Russia Deploys Solar Powered Ambush Drones

Posted by David Hambling, Senior Contributor | 17 hours ago | /aerospace-defense, /business, /innovation, Aerospace & Defense, Business, Innovation, standard | Views: 9


Drone video from near the Dnipro bridge in Kherson region shows a Russian FPV with an unusual modification: a sheet of solar cells draped over the body. This is a clumsy setup using available materials, but it may be the first battlefield example of a new type of drone, one that can wait in ambush indefinitely.

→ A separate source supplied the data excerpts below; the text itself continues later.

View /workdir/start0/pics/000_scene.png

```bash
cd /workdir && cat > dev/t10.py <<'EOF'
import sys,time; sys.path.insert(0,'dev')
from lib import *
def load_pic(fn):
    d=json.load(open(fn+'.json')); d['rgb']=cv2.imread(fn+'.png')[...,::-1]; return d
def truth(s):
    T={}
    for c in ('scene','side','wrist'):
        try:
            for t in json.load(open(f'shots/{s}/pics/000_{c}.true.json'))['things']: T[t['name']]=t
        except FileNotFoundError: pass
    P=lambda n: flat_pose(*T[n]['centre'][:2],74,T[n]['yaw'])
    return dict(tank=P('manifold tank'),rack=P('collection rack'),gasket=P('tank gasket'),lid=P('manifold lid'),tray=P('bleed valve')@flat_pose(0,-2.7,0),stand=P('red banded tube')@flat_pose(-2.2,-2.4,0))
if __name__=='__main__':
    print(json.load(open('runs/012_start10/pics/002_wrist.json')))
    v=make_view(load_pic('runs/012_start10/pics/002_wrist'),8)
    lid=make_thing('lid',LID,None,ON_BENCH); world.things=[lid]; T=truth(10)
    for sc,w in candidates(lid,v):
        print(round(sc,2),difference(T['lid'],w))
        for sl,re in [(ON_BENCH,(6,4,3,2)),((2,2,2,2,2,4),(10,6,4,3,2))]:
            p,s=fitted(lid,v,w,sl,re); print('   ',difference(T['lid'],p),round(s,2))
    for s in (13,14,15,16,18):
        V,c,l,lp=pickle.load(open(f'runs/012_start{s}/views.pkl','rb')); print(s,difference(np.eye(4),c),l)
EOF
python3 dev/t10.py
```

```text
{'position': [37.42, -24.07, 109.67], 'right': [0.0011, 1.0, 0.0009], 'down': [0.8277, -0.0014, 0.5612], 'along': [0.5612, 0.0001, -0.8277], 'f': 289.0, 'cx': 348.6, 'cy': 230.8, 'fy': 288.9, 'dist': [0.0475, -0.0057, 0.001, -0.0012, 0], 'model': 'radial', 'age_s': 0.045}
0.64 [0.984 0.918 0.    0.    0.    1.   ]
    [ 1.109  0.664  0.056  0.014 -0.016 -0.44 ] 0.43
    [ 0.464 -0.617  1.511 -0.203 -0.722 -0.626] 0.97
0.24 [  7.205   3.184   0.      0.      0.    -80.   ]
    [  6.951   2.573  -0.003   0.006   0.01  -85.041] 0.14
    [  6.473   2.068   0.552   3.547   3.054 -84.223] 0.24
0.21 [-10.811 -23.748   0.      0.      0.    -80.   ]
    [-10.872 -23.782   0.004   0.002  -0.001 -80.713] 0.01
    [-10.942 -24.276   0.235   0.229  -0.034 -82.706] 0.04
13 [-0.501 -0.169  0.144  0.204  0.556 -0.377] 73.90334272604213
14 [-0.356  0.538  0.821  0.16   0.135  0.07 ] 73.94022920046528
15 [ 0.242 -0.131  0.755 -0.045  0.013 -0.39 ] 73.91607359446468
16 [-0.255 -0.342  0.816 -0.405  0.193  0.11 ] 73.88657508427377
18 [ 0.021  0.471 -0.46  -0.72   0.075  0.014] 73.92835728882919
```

An Upgrade For Ambush Drones

As we have seen, FPV attack drones are increasingly used for ambushes. The operator lands their FPV by the side of a track or on a rooftop and waits for possible targets, alerted either by a spotter drone or using the drone’s own camera. When one arrives, the drone takes off and goes in pursuit.

The latest ambush FPVs are equipped with landing legs or skids so they can see over grass or other vegetation while landed.

Fiber drones seem to be popular for ambush attacks, because the connection via a fiber optic cable uses less energy than maintaining video contact. This extends battery life so they can wait for longer.

The Russians have also described a version of the Joker FPV able to hibernate, going into a sleep mode for days or weeks before being activated. There are no confirmed sightings of these in the field.

Using solar power to keep the battery topped up potentially allows a drone to lie in ambush and watch for an extended, if not indefinite, period.

Solar Powered Lurkers

As OSINT analyst DanielR notes on a Twitter/X thread about the solar drone, there are a vast number of lightweight solar charging panels on the market. Carry one over your backpack and you can charge phones and other devices as you hike. They typically cost under $50, like this 5-watt unit weighing less than half a pound and are easily small enough to fit on a drone.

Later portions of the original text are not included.